People thought of Sony almost like we think of Apple today. What happened?
Their story might have similar lessons for radio.
Sony didn’t respond when faced with innovative competition, such as Apple’s iPod, Canon’s digital cameras, etc.
They lost focus, expanding too far in too many directions.
In 2012, a new CEO stepped in to halt the decline, spinning off unprofitable assets, laying off almost 10,000 employees, and working to overcome a stifling bureaucratic management structure. Today, while they are still a player in electronics and entertainment, their most profitable sector is financial services.

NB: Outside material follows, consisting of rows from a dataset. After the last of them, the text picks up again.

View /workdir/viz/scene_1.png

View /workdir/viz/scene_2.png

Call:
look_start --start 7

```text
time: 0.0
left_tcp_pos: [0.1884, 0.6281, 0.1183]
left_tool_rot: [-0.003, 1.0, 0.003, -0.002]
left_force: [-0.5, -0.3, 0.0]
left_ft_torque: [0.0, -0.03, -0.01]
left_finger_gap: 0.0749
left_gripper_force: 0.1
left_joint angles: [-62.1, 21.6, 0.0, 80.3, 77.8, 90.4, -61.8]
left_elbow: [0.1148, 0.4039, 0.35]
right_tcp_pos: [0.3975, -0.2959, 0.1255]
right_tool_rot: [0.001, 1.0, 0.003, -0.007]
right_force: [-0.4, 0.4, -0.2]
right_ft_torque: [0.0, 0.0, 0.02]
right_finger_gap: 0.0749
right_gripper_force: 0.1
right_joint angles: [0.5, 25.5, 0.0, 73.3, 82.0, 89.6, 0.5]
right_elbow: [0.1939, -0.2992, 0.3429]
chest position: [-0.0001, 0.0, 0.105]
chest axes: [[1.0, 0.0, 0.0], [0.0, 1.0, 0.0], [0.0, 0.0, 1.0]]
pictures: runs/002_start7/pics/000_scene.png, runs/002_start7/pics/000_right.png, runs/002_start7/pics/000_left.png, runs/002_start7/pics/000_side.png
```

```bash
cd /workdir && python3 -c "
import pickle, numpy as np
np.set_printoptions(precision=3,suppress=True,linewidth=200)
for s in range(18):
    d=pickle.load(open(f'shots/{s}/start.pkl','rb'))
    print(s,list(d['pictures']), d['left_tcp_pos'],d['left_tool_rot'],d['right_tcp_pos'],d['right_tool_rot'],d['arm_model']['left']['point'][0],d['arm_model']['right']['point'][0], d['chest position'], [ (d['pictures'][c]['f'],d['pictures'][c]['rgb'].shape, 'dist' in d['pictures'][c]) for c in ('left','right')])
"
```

Sony didn’t invent the transistor radio but their innovation in the ‘50s and ‘60s made their portable radios the most popular in the world. The trajectory from creative, radio/electronics people to bankers feels strangely familiar…
David Manzi says
Wow, what a line, Laura — pointing out how Sony went from being an electronics/radio company to being more of a financial business. If Radio doesn’t learn from the likes of Sony, it may fail in both businesses.
Fred Jacobs says
Laura, the Sony perspective is a valuable one here. Thanks for sharing it. Sony was once a great brand. Before there was Microsoft, Apple, and Google, American tech companies what Sony had accomplished. Today, that seems like a very long time ago.